Years ago, a segment broadcast on National Public Radio’s All Things Considered, told the story of a working shepherd, who worked the hills of 1930s North Dakota. This man, I don’t recall his name, fell ill, and was taken to a local Jesuit hospital.
The man’s business partner and constant companion “Shep”, a sheepdog of unknown breed, befriended a nurse who would feed him a morsel out of the side door.
For 11 days, Shep waited at the hospital, for his master’s return. On the 11th day the man died, his casket taken to the local train station and placed in the cargo hold, to be returned home for burial.

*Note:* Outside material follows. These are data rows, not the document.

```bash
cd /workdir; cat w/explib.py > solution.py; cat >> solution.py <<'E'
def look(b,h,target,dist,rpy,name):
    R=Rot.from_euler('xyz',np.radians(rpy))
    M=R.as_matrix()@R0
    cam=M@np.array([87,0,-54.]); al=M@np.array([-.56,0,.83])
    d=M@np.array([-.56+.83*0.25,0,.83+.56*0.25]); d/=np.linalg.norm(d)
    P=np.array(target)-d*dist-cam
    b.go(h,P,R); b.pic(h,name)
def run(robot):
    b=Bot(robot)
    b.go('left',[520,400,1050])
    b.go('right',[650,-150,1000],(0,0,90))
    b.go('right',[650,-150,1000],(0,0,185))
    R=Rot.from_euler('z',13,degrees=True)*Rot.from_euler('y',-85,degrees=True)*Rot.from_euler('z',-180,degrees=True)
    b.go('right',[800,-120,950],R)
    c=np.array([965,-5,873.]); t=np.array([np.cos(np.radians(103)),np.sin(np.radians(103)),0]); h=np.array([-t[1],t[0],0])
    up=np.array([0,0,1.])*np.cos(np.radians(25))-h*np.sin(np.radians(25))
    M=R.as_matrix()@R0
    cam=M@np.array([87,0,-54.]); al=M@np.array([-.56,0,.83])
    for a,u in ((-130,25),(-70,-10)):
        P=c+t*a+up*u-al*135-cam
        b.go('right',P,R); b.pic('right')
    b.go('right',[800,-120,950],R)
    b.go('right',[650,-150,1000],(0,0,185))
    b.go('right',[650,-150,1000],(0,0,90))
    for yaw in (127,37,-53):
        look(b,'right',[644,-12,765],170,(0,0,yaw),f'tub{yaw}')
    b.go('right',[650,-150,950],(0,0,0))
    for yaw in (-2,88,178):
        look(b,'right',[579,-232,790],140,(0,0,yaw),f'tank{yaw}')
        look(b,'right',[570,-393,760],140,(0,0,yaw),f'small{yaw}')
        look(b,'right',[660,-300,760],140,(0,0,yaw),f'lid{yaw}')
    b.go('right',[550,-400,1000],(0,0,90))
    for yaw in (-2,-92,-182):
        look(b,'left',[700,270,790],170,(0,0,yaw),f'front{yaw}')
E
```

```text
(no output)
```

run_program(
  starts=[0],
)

Shep was there throughout, and watched the train chug away with the body of his human. He returned to that hospital door for sustenance, but every time he heard the train whistle, there was a sheepdog waiting at the station.
In those days, there were two trains a day. For five years, Shep returned to the station, every time he heard that whistle. He never missed a train. In time, the dog wasn’t quite as fast as he used to be, his hearing not so good. He was killed while waiting on the tracks, for the man who could never return.
“Greyfriar’s Bobby” was a Skye Terrier in 19th-century Edinburgh, who waited 14 years by the grave of his owner, City Police nightwatchman, John Gray. There he died in 1872 and was buried in the Greyfriars Kirkyard, not far from where he had stood watch. all those years.
Hachikō, an Akita known to Japanese children as chūken Hachikō (“faithful dog Hachikō”), used to tag along with his owner Hidesaburō Ueno, a professor of agriculture at Tokyo University. Ueno would commute to work and every evening, Hachikō would wait at the Shibuya Station, for the professor’s return. Hidesaburō stopped coming home in May 1925, when a cerebral hemorrhage took him away while delivering a lecture. Every day for nine years, nine months and fifteen days, the golden colored Akita appeared at Shibuya Station, precisely in time for that evening train.
Liam Tasker came from the Scottish town of Kirkcaldy, in the historic county of Fife. Tasker joined the Royal Army in 2001 as a mechanic, but he wanted more. He was transferred to the Royal Army Veterinary Corps six years later, and assigned as a trainer with the 1st Military Working Dog (MWD) Regiment. Tasker was a natural, and rose quickly among the ranks of the group. In 2010, Lance Corporal Tasker was paired with MWD Theo, a twenty-two-month-old English Springer Spaniel serving as a T.E.D.D. (Tactical Explosives Detection Dog) with the British Army.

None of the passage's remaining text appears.